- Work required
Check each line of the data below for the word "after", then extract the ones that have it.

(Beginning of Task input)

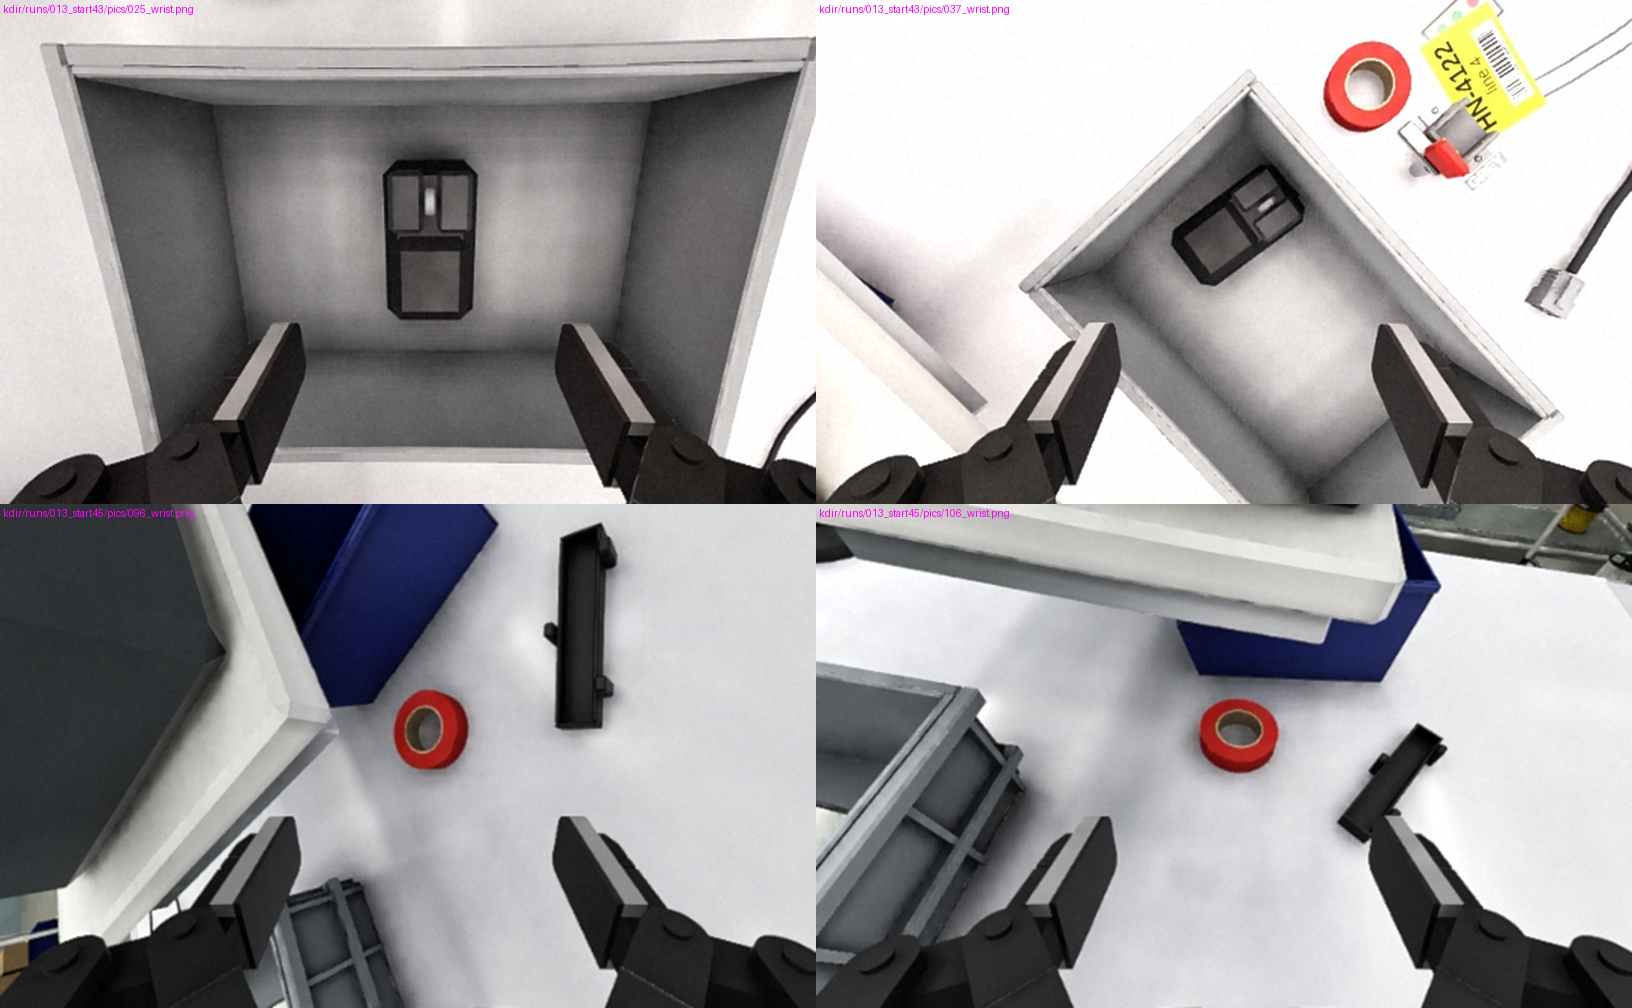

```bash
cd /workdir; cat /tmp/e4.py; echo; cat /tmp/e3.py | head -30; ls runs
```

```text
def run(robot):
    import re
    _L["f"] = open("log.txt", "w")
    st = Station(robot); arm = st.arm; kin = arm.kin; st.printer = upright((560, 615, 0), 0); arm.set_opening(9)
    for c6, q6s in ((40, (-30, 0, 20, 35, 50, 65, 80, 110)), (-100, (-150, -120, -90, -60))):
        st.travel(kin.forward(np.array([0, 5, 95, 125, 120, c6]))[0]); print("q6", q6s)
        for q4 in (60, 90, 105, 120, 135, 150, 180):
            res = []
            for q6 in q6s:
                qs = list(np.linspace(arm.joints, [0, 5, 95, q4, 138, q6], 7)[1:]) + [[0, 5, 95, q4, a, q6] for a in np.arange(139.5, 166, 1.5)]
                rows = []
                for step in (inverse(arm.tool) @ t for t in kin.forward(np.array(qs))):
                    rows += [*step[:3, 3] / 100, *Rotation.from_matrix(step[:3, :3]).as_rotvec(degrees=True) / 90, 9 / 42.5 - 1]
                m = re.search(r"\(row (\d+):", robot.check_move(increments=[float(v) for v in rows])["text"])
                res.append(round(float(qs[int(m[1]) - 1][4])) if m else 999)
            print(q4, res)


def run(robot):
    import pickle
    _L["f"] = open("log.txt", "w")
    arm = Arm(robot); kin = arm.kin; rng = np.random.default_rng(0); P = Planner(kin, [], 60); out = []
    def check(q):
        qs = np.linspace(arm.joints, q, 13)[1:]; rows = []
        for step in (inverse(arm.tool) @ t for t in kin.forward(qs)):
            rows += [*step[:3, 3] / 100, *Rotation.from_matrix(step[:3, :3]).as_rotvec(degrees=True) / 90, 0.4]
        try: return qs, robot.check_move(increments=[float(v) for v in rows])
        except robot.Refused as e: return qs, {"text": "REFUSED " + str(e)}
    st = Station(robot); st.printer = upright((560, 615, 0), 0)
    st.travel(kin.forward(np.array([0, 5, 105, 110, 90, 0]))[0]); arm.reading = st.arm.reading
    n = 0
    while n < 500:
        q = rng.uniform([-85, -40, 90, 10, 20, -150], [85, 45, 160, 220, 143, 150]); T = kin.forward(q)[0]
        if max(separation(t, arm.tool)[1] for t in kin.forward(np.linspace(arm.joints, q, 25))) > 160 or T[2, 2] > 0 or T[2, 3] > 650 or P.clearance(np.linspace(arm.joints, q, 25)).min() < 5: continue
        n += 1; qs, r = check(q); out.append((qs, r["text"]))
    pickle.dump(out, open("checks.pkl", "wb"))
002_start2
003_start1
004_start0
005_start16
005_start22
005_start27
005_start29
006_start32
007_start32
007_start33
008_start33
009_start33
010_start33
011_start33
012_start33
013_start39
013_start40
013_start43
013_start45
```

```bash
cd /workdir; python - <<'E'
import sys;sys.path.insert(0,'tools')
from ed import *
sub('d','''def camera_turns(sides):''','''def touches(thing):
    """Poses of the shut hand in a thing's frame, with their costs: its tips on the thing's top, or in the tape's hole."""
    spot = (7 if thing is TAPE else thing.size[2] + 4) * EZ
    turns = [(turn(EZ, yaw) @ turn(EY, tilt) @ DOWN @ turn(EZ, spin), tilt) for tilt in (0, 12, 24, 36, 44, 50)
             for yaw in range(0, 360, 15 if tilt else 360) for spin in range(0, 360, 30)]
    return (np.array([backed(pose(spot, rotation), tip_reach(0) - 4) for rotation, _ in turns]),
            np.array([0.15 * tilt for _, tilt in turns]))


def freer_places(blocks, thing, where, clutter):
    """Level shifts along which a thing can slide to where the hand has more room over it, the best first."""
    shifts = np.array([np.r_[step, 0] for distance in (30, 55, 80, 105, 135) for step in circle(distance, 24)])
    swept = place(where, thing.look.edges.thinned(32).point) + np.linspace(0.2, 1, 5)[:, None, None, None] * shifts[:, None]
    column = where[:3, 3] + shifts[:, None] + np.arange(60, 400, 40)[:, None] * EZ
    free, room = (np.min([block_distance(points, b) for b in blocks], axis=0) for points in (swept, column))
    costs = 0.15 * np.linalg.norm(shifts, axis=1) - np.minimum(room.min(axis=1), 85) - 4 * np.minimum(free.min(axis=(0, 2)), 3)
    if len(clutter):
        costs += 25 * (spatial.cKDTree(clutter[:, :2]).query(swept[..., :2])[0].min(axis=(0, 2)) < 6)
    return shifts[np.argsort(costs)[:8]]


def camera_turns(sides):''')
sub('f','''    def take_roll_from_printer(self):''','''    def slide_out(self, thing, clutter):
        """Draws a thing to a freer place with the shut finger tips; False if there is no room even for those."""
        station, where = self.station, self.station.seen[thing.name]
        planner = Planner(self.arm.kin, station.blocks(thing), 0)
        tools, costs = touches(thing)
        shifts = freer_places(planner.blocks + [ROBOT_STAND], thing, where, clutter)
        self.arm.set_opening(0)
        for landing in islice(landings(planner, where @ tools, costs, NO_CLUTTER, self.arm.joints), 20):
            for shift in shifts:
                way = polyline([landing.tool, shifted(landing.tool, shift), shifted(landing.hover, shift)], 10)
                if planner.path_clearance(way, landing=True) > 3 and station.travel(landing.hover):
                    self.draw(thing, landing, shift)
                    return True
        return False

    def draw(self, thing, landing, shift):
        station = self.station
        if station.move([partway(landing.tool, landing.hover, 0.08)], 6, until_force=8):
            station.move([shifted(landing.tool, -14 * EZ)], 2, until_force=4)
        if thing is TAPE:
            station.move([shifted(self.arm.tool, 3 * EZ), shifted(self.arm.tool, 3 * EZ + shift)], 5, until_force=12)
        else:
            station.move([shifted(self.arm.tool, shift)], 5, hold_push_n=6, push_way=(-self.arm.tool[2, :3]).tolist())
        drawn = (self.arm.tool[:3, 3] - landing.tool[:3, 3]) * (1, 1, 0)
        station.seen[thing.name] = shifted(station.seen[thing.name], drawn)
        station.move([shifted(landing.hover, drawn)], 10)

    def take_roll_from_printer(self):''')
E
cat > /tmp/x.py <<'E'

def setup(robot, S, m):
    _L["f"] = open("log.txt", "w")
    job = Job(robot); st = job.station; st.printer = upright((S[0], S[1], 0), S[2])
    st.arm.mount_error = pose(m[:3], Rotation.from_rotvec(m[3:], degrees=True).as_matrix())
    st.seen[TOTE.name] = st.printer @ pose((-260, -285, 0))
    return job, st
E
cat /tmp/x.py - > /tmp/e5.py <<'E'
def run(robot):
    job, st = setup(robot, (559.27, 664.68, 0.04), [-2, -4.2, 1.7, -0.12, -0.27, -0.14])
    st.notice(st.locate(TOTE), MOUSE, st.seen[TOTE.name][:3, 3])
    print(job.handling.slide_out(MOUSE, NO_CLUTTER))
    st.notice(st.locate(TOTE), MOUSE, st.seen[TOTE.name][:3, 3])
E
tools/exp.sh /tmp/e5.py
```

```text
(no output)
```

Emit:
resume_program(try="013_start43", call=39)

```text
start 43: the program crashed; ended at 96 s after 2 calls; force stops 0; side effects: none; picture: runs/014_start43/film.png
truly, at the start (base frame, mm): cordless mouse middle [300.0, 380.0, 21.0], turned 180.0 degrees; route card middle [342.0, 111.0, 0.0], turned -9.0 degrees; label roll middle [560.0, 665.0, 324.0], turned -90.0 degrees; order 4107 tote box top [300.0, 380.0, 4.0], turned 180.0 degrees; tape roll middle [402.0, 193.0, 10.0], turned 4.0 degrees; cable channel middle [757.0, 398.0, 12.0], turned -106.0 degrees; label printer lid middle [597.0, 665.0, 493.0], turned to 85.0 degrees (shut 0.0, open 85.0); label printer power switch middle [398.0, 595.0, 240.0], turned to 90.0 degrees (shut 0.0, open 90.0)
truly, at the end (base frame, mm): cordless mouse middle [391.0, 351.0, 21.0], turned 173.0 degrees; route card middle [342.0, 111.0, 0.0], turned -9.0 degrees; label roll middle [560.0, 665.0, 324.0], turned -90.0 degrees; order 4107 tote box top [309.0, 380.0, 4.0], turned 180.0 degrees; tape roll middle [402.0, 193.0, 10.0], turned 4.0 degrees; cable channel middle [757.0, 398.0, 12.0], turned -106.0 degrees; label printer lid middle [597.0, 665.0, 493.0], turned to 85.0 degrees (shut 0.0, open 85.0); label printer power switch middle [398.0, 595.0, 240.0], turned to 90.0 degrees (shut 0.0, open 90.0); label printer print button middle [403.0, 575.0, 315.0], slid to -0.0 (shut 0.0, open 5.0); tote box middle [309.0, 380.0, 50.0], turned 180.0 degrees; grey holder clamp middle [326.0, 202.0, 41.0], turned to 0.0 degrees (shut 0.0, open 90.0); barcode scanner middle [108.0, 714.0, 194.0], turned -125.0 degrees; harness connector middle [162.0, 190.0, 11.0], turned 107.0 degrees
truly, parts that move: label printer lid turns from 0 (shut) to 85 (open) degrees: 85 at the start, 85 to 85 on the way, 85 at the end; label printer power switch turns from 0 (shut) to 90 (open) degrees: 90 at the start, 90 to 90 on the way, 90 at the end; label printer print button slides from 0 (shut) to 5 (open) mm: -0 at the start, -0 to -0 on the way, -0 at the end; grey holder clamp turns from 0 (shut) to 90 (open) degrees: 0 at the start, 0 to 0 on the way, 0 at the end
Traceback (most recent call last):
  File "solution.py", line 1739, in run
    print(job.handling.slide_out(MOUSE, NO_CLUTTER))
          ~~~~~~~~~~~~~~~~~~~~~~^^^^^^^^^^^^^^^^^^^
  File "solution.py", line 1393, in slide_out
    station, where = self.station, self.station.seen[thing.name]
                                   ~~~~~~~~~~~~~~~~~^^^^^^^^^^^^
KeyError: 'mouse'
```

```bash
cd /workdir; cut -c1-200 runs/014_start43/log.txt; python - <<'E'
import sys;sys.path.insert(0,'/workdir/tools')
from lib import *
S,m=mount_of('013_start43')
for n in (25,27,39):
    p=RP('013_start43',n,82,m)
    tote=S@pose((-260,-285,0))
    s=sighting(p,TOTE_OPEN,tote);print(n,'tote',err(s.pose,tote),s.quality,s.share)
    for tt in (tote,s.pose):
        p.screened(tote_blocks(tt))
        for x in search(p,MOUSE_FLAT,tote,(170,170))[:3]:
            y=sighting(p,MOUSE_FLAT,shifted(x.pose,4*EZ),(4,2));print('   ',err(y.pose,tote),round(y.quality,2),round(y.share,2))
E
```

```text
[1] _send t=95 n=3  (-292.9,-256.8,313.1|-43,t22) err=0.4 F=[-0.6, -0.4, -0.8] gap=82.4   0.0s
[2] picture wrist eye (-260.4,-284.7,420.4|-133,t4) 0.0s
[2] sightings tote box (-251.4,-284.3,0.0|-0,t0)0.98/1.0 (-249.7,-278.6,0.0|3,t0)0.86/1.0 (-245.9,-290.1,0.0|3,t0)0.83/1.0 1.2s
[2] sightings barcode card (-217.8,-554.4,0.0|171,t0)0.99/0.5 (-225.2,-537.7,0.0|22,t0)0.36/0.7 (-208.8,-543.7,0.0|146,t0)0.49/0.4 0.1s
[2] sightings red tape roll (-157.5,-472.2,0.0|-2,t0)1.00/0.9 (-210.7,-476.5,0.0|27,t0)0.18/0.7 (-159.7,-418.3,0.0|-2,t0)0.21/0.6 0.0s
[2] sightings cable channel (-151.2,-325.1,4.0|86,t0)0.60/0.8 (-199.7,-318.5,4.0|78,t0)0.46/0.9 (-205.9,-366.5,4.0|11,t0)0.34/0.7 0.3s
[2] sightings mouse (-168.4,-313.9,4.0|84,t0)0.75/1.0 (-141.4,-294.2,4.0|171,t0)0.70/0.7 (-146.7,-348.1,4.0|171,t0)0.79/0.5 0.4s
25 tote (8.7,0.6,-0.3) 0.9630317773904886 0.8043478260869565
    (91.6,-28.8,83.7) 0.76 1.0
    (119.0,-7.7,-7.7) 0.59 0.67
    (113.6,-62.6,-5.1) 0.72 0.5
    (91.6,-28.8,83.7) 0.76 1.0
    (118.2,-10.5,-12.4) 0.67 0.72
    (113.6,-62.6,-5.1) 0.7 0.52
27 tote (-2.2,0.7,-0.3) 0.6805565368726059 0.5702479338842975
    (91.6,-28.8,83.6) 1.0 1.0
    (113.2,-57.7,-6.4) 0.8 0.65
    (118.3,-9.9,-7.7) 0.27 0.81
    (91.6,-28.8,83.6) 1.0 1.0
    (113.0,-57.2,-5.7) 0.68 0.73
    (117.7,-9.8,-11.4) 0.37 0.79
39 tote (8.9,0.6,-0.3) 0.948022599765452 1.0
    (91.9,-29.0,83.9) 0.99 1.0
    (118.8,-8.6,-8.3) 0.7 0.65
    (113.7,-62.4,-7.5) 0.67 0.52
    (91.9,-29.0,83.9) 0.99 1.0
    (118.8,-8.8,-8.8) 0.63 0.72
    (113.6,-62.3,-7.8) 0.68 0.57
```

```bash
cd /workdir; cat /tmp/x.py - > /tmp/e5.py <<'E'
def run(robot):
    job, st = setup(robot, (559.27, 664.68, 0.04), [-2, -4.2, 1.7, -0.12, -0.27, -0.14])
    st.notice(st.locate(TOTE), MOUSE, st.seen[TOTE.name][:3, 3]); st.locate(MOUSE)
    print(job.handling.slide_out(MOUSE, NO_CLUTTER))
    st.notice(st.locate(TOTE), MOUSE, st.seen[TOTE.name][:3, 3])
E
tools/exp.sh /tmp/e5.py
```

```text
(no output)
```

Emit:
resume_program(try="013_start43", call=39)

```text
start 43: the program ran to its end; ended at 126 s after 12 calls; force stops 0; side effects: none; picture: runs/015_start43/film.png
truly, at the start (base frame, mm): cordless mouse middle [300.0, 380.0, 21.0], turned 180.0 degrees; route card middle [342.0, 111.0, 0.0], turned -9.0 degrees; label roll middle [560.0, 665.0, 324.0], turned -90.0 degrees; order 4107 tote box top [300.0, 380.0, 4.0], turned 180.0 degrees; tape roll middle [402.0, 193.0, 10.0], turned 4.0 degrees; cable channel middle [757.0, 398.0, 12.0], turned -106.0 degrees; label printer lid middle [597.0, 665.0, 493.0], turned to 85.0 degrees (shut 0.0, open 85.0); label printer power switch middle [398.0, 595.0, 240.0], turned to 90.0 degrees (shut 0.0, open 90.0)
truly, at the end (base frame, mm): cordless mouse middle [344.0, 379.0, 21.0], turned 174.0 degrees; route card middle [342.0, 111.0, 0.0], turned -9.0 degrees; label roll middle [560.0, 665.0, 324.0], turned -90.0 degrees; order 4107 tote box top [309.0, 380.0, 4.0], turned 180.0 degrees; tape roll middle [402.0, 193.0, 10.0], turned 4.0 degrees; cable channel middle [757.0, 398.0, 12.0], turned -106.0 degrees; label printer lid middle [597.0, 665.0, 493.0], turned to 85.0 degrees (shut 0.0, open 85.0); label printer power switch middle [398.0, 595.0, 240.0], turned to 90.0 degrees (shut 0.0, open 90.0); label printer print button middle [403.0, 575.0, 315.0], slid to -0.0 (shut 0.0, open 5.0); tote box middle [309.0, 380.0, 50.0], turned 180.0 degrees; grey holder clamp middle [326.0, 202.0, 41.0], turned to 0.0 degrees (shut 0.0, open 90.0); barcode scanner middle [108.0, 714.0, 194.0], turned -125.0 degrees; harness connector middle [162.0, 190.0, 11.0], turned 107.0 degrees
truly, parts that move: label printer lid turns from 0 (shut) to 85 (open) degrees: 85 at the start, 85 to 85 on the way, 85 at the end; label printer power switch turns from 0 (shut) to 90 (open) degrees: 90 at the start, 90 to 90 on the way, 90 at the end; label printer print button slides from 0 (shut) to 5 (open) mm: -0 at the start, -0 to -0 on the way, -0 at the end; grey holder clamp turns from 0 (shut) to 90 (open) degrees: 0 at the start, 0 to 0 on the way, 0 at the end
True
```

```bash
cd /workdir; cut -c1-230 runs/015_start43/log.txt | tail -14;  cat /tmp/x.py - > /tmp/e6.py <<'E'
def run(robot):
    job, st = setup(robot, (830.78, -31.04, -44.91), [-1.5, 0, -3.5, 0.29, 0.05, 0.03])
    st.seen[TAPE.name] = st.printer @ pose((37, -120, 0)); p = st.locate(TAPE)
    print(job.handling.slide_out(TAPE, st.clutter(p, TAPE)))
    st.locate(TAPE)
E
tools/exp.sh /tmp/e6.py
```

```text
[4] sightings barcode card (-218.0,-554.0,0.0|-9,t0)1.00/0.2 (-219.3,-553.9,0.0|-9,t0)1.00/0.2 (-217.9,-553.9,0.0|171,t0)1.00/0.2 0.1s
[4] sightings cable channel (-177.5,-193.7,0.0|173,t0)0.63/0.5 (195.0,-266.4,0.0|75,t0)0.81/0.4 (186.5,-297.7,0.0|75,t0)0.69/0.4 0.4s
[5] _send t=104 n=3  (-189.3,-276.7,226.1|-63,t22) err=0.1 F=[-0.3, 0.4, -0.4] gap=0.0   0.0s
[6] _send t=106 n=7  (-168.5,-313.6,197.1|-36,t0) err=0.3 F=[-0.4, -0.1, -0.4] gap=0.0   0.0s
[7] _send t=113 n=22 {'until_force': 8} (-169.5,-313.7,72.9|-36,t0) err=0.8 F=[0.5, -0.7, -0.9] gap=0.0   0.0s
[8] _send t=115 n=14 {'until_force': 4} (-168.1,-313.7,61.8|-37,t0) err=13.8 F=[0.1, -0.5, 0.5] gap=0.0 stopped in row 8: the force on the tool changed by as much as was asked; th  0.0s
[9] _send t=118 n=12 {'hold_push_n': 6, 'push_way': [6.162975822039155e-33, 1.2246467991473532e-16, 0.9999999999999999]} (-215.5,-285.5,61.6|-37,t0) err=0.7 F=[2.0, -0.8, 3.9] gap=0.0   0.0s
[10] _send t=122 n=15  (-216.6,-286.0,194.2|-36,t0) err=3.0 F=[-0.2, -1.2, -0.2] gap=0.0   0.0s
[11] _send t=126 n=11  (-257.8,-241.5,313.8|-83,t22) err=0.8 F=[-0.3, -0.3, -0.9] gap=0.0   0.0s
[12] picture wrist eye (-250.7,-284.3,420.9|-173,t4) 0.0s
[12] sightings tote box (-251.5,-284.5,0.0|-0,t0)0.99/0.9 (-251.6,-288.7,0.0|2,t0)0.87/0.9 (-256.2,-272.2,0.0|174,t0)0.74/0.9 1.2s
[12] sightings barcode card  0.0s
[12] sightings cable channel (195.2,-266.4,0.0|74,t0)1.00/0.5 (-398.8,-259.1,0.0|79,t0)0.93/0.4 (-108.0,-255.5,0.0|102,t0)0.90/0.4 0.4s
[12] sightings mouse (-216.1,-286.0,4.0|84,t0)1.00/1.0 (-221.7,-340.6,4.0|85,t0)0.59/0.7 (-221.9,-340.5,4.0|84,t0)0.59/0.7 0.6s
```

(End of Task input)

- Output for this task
start 43: the program crashed; ended at 96 s after 2 calls; force stops 0; side effects: none; picture: runs/014_start43/film.png
start 43: the program ran to its end; ended at 126 s after 12 calls; force stops 0; side effects: none; picture: runs/015_start43/film.png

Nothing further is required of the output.